Everyone loves a come back story.

Your closest allies cheering you on, colleagues and acquaintances nodding in approving eye squints, and your foes are silenced. They can't even look you in the eye. You've won.

Maybe they'll write a blurb about your success on an insider's tip sheet. Congratulations and welcome friend to the inside. Oh man, this is it. This is it! This is it?

Maybe you'll crash and burn. Maybe that article is 3...5...11 years premature.

What Now?

I read an article recently on why Millennials were unhappy. Normally, I hate all articles that try to explain away the pain or generalize millions of people in one fell swoop. But, it kind of did... with this one little formula:

Happiness = Reality - Expectations

I don't have to explain this any further. You know where the flaw is in your math.

Well guess what internet? Sorry, I'm not sorry. There's a big difference in thinking life will be handed to you on a silver platter and that having a strong work ethic will work out in your favor over the longterm.

There's really two different types of disappointment: The delusional kind and the jaded kind.

Delusional: I'm just gonna sit back and wait for everyone to find out how awesome I am. Make tons of money and clock out at 5pm.
Jaded: Watching the office slacker get promoted over you because he metaphorically-metaphysically-maybe actual does do the nasty with the boss. FML.

#TeamJaded all day long. It comes in waves, so solidarity friends. I got choo boo.

I like jaded reality, actually. It's cathartic to know the truth about how the world works–even when you have to find it out in painstakingly drawn out experiences. One at a time. Politics man.

The skeptic in me wants you all to know that you should still stay cautiously skeptical, but to never lower your expectations. Ever.

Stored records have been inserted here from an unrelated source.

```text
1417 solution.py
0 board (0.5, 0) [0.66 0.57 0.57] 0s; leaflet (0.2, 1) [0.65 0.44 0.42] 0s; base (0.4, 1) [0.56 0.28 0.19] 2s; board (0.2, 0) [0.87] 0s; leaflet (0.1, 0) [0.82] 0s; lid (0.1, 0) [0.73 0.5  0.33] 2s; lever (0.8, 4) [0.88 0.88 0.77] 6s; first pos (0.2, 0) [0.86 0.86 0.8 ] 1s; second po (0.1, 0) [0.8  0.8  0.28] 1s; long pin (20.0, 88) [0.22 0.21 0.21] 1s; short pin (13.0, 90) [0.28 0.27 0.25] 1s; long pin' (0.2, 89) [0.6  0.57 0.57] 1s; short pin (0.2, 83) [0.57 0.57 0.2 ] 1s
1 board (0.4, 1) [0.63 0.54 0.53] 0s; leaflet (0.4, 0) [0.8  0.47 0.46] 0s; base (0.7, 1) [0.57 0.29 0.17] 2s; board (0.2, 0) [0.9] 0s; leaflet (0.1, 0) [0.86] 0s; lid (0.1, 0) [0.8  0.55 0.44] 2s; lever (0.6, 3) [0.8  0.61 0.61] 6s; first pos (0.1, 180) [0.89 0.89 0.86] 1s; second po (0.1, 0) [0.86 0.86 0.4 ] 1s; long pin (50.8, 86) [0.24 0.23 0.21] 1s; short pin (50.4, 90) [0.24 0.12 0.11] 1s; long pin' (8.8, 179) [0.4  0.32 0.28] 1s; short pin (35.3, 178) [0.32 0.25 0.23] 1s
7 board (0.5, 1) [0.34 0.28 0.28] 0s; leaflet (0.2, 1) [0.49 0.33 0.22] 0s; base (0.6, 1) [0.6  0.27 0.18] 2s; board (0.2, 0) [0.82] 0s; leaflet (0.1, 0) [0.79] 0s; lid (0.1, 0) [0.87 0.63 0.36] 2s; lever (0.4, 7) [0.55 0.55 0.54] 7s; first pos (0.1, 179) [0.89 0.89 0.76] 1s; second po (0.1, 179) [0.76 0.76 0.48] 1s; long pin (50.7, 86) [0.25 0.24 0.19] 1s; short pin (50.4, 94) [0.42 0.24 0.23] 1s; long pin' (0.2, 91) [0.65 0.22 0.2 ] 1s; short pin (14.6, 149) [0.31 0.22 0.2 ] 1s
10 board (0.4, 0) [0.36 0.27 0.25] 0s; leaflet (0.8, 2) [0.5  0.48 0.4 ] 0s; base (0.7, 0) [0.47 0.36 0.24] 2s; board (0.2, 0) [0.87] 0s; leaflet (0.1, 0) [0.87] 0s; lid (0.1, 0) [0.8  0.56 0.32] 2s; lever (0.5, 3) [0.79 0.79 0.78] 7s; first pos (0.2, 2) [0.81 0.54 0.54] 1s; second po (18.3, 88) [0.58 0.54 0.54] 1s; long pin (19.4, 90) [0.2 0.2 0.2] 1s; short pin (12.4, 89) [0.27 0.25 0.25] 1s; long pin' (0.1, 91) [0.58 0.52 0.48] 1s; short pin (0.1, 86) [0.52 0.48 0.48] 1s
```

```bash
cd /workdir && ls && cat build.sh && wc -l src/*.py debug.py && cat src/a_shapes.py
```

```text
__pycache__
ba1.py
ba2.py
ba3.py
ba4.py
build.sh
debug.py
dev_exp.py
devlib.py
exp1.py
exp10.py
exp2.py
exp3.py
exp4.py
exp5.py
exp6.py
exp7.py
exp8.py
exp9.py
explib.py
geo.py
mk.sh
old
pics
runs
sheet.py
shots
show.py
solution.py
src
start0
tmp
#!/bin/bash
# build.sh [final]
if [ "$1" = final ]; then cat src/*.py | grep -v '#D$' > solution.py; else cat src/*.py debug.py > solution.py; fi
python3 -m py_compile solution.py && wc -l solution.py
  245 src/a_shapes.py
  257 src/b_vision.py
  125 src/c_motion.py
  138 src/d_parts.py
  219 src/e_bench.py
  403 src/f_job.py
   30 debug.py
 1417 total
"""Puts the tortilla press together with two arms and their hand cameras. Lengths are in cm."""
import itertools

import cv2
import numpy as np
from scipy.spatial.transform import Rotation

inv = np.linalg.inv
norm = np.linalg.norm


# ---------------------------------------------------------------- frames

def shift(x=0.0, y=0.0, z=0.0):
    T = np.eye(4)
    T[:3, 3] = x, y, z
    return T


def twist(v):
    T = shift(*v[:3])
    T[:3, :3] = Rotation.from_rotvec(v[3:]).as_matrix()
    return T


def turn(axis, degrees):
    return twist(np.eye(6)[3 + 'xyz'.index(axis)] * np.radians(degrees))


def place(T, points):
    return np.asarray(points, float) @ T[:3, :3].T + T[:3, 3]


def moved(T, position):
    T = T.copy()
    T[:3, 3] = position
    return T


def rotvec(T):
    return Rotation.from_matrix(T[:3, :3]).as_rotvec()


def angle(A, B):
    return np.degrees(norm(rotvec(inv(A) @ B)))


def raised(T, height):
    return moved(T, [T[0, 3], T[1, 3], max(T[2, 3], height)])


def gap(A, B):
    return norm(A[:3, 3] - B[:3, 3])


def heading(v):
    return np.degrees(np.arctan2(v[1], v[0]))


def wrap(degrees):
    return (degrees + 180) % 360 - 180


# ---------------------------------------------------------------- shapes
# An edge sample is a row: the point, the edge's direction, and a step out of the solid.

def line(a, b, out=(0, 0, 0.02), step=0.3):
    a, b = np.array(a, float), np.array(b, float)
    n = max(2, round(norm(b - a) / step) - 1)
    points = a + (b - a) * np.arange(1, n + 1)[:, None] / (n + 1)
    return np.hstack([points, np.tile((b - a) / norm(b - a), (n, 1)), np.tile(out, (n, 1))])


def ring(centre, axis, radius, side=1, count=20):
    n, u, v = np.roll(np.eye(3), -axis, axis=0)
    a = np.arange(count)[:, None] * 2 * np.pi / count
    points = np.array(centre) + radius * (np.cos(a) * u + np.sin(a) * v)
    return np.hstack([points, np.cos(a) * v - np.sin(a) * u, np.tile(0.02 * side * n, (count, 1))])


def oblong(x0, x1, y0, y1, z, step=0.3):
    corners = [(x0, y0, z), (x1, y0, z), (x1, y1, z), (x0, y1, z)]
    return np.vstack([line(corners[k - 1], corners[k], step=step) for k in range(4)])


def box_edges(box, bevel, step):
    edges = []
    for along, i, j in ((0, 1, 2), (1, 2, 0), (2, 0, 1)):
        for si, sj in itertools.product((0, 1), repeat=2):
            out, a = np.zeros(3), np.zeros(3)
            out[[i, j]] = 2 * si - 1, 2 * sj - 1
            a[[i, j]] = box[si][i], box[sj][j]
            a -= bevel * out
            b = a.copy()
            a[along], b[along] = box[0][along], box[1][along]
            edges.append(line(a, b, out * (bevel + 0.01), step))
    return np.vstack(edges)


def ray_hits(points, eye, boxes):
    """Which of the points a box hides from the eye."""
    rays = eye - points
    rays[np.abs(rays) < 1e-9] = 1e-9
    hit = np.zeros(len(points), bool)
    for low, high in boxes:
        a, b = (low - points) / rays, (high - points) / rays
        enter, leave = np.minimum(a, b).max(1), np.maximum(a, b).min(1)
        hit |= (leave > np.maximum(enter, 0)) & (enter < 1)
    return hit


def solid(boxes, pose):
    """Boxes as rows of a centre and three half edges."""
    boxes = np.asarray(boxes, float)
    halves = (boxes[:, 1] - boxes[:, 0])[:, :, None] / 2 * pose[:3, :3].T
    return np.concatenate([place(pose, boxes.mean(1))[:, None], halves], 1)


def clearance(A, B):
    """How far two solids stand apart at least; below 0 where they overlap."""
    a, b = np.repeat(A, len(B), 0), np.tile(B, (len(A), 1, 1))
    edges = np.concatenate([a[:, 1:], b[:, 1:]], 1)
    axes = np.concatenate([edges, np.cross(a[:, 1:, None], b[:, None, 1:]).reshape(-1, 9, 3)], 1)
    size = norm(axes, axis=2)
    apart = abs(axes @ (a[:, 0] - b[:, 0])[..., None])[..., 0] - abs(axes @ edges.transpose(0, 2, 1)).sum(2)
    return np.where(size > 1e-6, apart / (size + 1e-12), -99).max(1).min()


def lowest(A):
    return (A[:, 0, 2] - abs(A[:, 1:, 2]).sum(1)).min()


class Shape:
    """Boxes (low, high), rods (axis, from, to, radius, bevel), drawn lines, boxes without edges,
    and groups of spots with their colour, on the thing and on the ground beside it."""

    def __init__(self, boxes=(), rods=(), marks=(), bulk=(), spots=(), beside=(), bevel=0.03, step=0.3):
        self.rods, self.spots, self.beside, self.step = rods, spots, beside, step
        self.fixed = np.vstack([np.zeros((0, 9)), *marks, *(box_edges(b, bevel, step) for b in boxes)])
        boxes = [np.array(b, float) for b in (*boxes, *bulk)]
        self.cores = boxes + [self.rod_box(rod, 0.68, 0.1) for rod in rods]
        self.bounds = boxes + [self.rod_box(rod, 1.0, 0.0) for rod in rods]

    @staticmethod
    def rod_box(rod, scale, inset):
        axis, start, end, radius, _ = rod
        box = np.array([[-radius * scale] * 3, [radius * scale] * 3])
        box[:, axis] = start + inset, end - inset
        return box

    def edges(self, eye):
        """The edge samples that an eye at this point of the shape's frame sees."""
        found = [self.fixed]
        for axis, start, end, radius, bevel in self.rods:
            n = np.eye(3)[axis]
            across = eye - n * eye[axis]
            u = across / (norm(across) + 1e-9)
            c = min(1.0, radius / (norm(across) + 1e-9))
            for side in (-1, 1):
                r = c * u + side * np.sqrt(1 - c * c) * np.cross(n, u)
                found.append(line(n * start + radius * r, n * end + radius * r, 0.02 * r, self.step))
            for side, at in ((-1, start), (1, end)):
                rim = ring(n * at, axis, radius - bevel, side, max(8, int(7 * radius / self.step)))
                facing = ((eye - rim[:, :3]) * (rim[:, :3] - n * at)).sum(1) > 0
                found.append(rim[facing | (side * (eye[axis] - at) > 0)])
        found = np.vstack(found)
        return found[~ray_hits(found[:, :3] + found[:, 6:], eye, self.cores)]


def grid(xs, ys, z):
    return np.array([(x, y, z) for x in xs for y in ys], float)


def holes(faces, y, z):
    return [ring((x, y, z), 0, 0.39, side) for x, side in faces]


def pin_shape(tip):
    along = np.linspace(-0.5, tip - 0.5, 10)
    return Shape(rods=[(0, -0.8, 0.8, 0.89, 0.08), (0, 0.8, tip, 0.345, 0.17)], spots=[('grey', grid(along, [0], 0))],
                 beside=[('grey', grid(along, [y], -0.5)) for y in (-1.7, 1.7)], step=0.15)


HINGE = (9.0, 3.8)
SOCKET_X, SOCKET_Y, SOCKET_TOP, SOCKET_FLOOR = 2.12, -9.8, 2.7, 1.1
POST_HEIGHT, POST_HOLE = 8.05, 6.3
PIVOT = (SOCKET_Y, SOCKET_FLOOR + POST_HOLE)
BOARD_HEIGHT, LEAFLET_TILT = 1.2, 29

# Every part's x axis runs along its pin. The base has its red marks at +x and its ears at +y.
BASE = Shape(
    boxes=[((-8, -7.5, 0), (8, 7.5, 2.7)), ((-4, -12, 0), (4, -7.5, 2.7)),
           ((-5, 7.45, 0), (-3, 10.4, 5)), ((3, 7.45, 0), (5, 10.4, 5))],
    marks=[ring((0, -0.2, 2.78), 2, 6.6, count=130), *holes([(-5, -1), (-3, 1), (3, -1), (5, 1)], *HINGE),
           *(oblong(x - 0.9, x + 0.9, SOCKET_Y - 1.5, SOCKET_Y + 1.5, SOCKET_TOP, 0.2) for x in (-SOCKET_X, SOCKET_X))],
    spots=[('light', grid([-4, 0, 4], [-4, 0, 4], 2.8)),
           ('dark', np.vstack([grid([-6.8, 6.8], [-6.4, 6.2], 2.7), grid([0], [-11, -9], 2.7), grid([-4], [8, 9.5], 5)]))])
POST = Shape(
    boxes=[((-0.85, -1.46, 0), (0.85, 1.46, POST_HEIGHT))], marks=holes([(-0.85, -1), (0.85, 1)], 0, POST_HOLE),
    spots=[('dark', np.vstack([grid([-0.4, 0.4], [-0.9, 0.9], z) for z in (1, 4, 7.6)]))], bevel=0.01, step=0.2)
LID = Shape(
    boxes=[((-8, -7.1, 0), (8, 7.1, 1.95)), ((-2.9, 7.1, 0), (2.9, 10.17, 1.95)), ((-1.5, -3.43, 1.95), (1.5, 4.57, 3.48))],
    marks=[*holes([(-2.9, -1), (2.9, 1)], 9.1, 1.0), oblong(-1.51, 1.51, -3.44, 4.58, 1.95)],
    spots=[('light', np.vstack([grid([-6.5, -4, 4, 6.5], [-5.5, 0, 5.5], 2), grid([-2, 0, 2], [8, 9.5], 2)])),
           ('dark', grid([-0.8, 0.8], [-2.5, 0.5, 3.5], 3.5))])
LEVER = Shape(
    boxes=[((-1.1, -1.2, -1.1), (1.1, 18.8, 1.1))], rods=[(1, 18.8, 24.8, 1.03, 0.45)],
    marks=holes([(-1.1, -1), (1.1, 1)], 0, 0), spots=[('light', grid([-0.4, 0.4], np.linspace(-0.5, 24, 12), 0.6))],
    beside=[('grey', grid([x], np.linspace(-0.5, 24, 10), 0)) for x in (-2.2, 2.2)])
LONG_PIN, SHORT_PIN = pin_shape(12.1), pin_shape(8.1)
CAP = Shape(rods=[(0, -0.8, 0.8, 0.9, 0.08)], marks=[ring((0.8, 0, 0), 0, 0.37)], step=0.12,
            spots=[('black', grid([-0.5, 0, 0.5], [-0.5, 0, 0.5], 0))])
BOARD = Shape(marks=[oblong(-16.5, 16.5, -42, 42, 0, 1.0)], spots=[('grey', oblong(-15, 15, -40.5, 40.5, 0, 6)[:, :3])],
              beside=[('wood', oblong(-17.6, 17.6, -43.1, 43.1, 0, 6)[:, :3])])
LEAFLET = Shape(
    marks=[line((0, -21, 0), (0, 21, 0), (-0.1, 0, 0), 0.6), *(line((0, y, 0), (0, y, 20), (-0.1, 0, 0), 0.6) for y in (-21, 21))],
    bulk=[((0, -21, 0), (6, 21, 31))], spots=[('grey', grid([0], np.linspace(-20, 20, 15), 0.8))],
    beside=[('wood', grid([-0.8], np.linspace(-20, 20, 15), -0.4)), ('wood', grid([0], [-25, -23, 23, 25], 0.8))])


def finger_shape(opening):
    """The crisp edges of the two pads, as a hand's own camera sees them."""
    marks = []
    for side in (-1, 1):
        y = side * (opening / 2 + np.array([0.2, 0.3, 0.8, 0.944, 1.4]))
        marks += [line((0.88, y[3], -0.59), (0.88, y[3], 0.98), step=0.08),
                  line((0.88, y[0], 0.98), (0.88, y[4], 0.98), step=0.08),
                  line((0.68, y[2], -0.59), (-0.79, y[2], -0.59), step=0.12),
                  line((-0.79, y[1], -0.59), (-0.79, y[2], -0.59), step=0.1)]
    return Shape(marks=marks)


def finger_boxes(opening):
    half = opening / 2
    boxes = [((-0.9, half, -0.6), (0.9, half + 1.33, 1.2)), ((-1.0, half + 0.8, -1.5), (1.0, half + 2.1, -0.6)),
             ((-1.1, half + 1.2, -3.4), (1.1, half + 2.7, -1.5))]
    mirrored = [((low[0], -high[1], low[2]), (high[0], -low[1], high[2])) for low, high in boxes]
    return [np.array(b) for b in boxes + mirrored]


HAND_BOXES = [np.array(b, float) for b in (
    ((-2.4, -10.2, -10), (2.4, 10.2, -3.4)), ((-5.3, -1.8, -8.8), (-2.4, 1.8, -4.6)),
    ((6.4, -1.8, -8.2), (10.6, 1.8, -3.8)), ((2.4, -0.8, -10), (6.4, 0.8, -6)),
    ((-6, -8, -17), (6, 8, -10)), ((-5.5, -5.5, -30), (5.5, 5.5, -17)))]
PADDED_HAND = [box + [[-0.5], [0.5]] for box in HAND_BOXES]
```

Life has a way of rewarding the hard workers, the go-getters, the jaded that never let the situation define them, the overcomers, the people that never take no for an answer, the ones that fail and try again, and the ones who keep their eye on the prize.

So go on. The road will be long. Don't let short term distractions derail you. That's how you win. That's how you prove them wrong. That's how you exceed your own crazy expectations.